In reducing the significance of climate change from an existential crisis for humanity to “a serious problem” Gates has either deliberately or unwittingly opened the door to politicians and policy makers in the advanced world, which bears the historical responsibility of anthropogenic climate change, to abandon any responsibility to the poorer countries on this issue. Gates has gone to great lengths to argue that technological changes will limit the emission of green-house gases through breakthroughs in the area of clean energy. That will be the basis of greener processes in the other sectors—manufacturing, agriculture, transportation and construction—which are responsible for global warming. Even if this is true the question is whether the advanced countries will be willing to share their breakthrough technologies with the developing world as they pledged three decades ago and since then have abandoned them. Indeed their attempt has been to have the world forget the basic cause of anthropogenic climate change and shift the onus of controlling it also on developing countries. This can only result in the perpetuation of their poverty and a greater disparity between the advanced and the poor countries. Naturally, this has to be rejected outright by countries like India.

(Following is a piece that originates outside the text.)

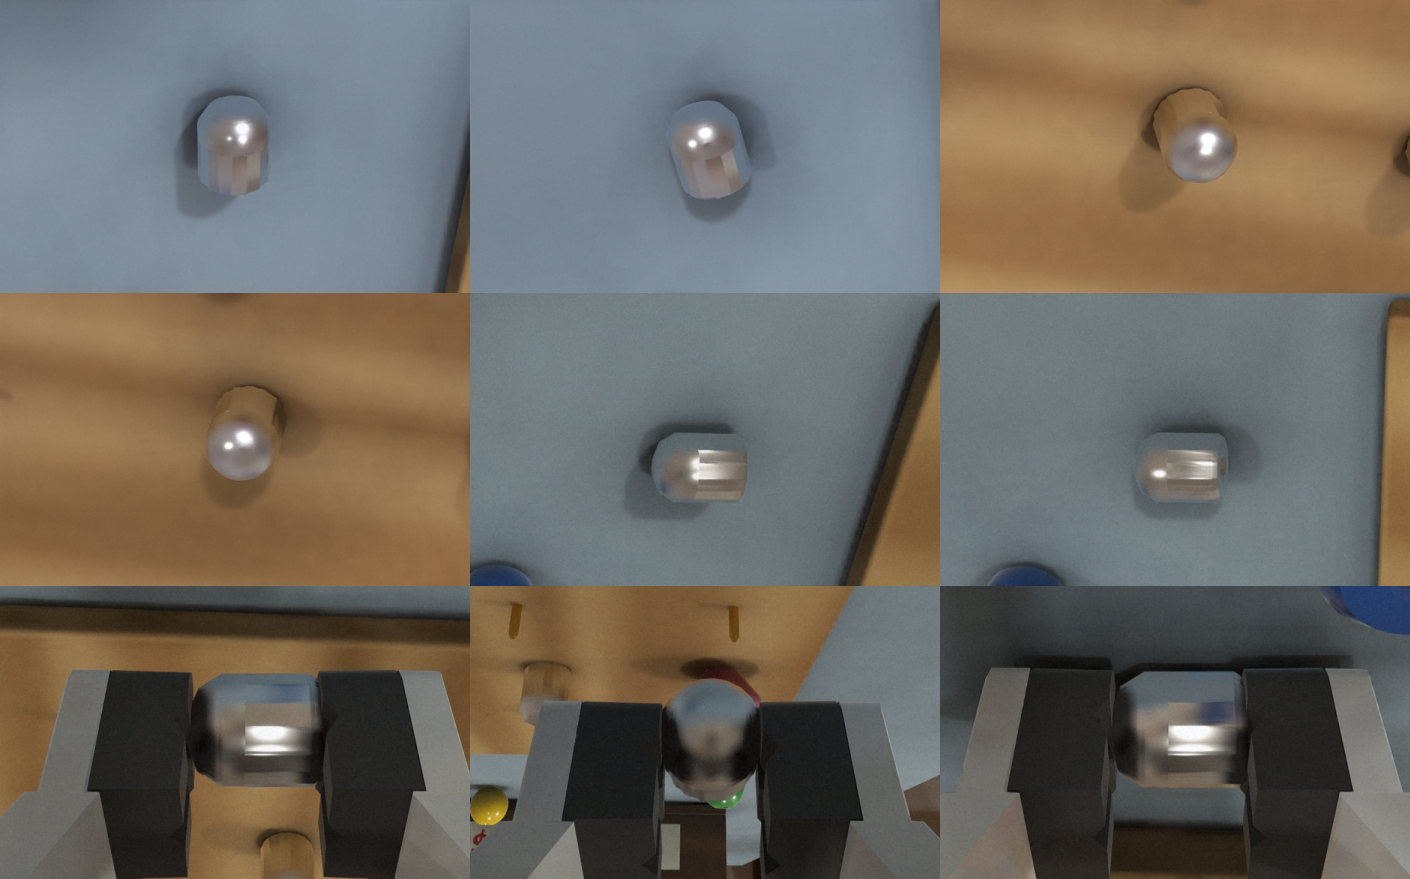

Till now the bedrock of climate change efforts has been to control a rise in global temperatures. This is because they are directly linked to green-house gas emissions. By seeking to change the focus of climate change efforts away from this criterion Gates proposals will only unleash what Trump wants—more and more hydrocarbons use. That will be very dangerous for the world.

There is no doubt that Gates will be now the hero of the MAGA movement. What a transformation!